Athlete life isn’t very easy. Injuries belong to the sport, not just in this time and among all athletes not just the bad ones, also top athletes had to suffer a lot. Christian Raspiller spoke record multi World Champion Ingrid Berghmans who suffered many injuries. In our double portrait with one of the best female athletes ever, Christian Rasspiller overlooks the number of injuries with Berghmans who became World Champion 35 years ago for the 6th time at 26 October.
The first hard blow of her career, Ingrid will know it in March 1985 at the Euro in Landskrona in Sweden where she nevertheless snatched the gold in – 72 kilos: “I broke my knee in the first fight. We slapped it down, but it bothered me. It was a Dutch healer who forced me to hand in one: ‘If you fall, you never fight again!’… ”The return to Belgium obviously goes through the operating table of Professor Jacques Rogge (the former president of the IOC between 2001 and 2013): “The total: cruciate and external ligaments in pieces, I was yelled at by Rogge who called me crazy. I just replied, “I won! “…”
“Jacques Rogge called me crazy”
The rest of his career will only be a long battle against injuries, operations and rehabilitation: “The knees are 7 or 8 times, I don’t remember, there was the shoulder in 1984 then three or four; both the wrist from 1989 and then the back of the neck after my career … “And today her body still makes her pay a heavy price:” There is a huge wear on the right shoulder that I feel now that winter approach. Knee prostheses? We’ve been talking about it for twelve or fourteen years, but I don’t have time … “
In October 1989, she won her last world title in Belgrade in U72kg: “I turned my wrist at the very end on a movement on the ground but four days later I was still 5th in All Categories. I would have done better to give up … “
As bad luck ensued, she would never regain the integrity of her physical abilities to finally put her kimono away in 1991, a year before the Barcelona Games.
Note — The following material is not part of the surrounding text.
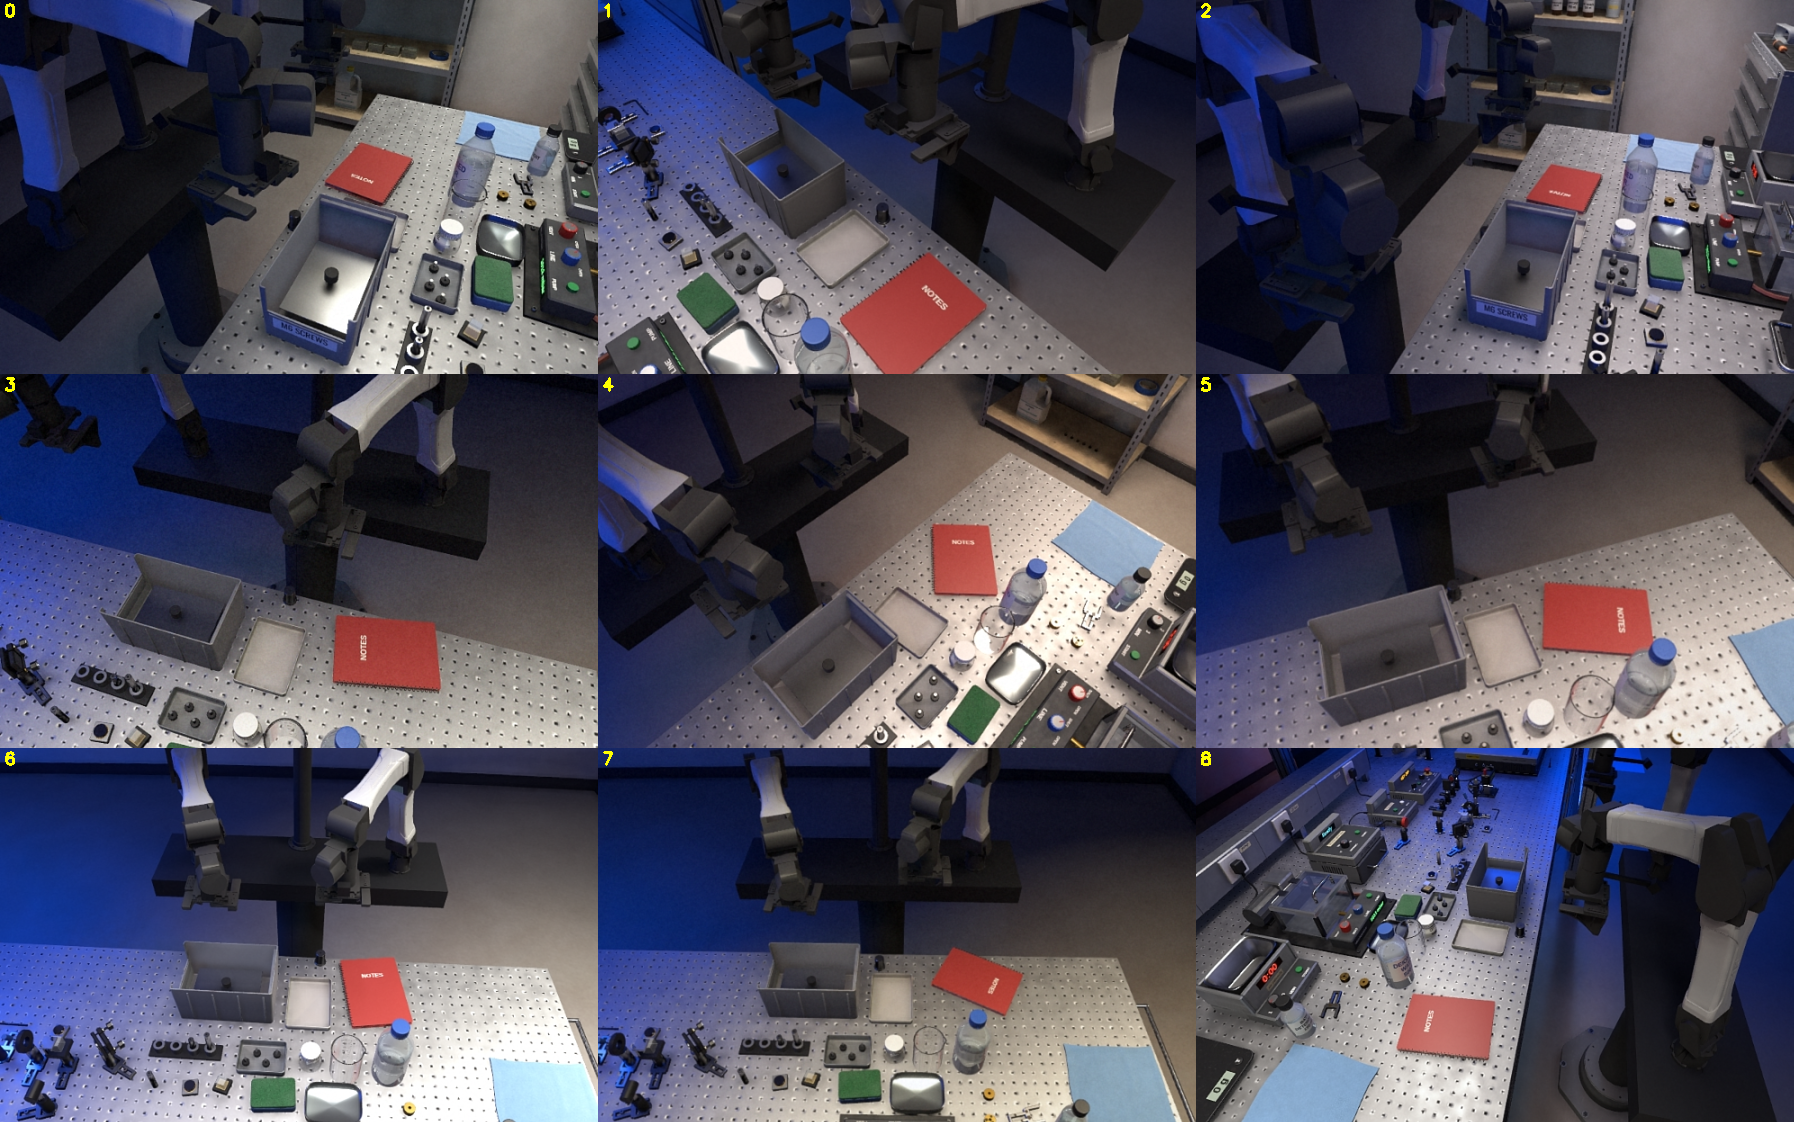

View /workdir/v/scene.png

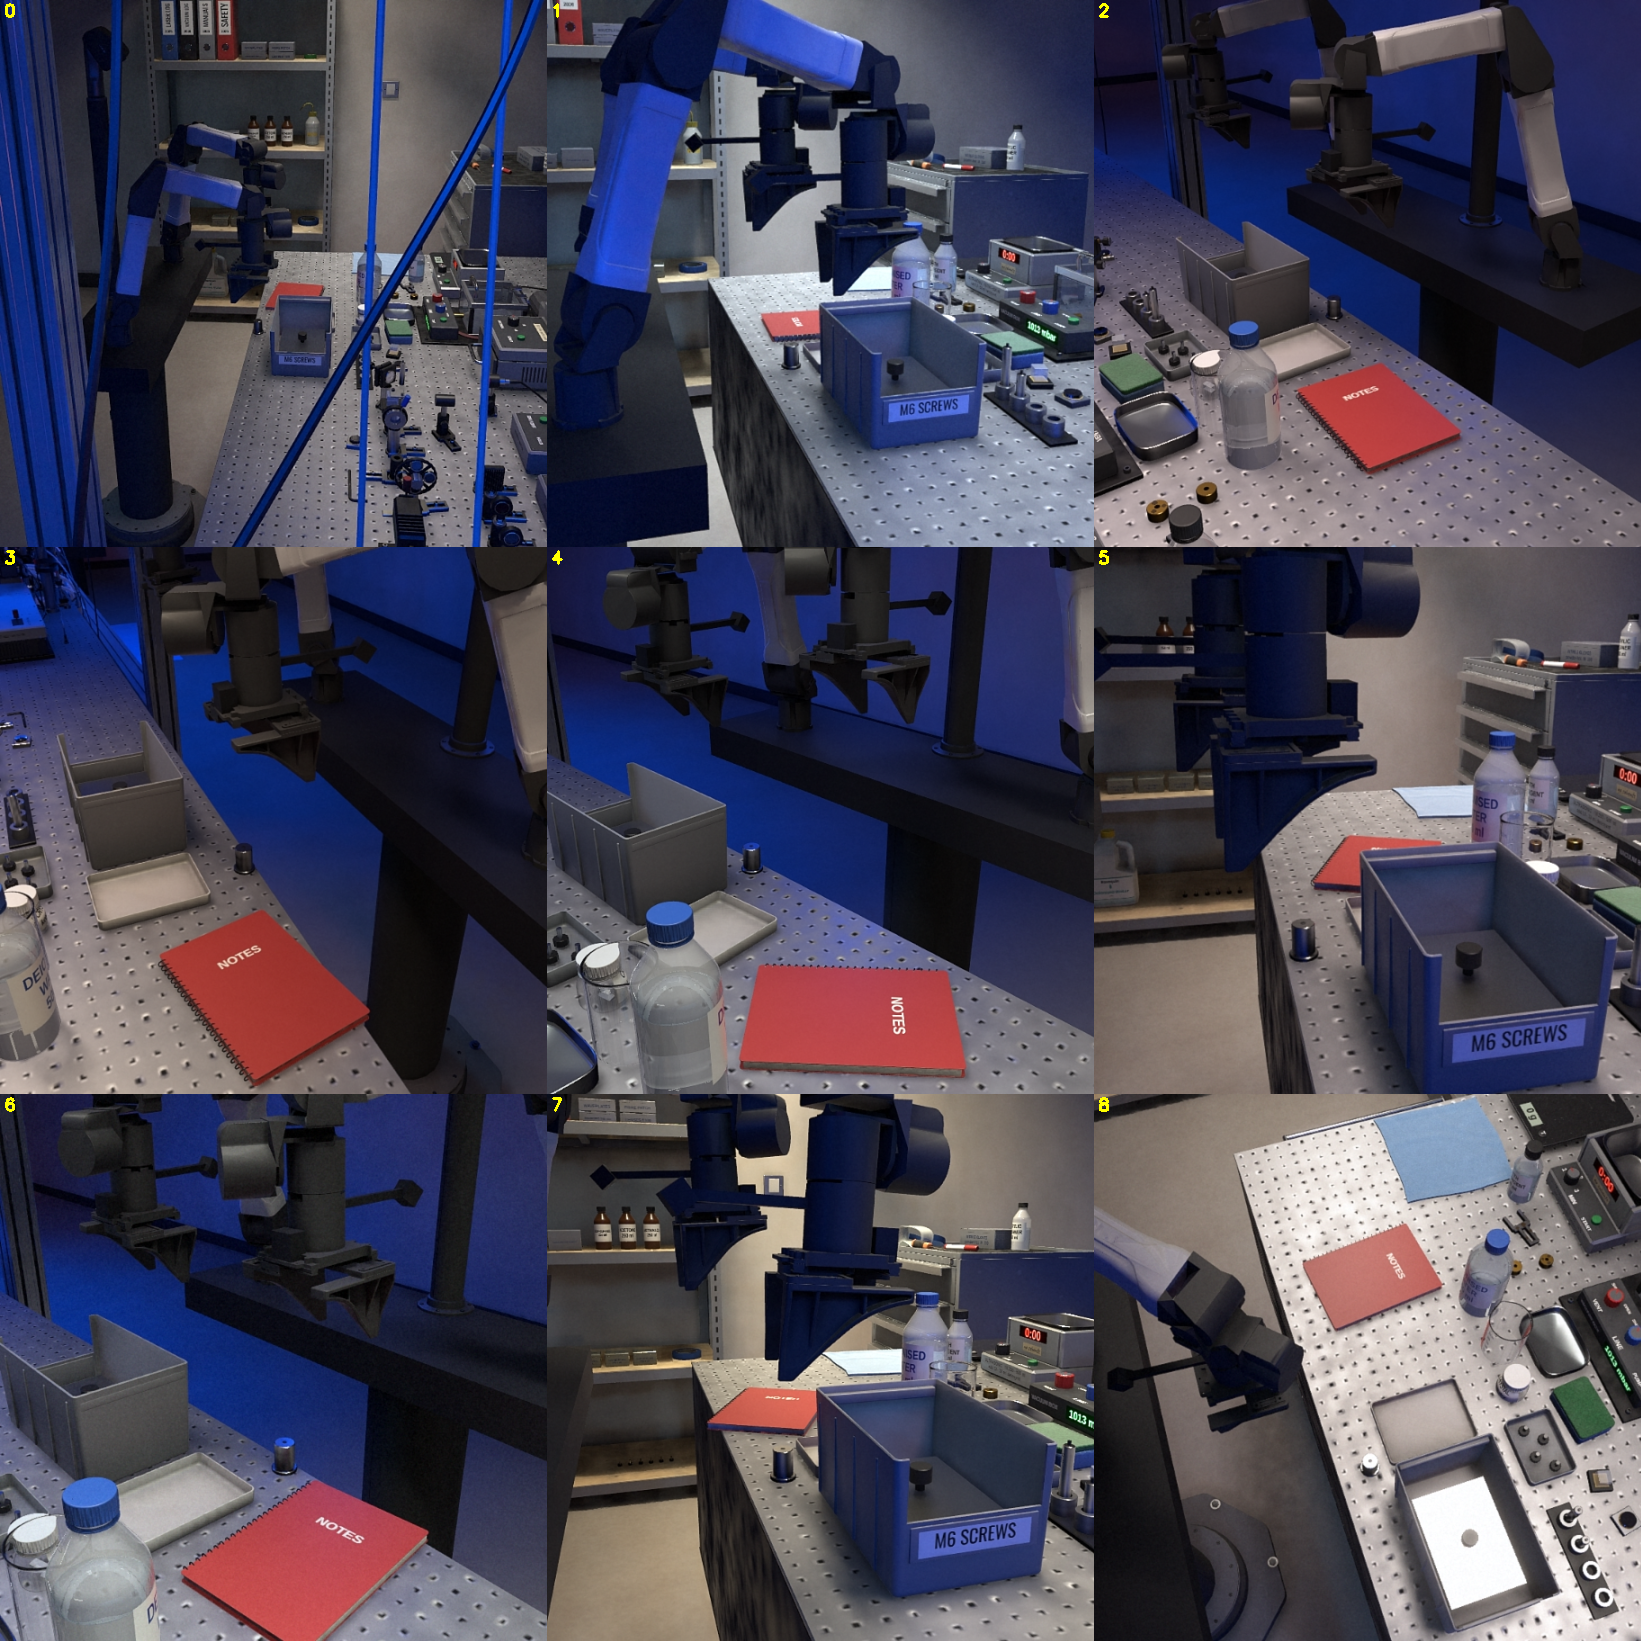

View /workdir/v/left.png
Running her club in Liegge
“During an internship in Paris, I fell back badly and I couldn’t walk. Professor Delcourt received me in Seraing at midnight. I had meniscus surgery in the morning. I told Marc, it’s over! He told me I’ll give you a month to think it over. I still went to Japan for an internship. I only climbed the tatami once thinking to myself but what am I doing here? They tried to hold me back, Jean-Marie Dedecker, the Belgian judo boss at the time, wrote me a letter but my head didn’t want it anymore and the body couldn’t take it anymore … “
In the meantime, Ingrid had married Marc Vallot, a judoka from Liège: “I wanted a child, we waited three months for me to really stop judo and Maxime arrived in March 1992 and we bought the walls of the Vital in December! “
The “Vital Club”, a (re) fitness club in the district of Fétinne in Liège which she still manages despite the death of Marc in 2001 at only 38 years old.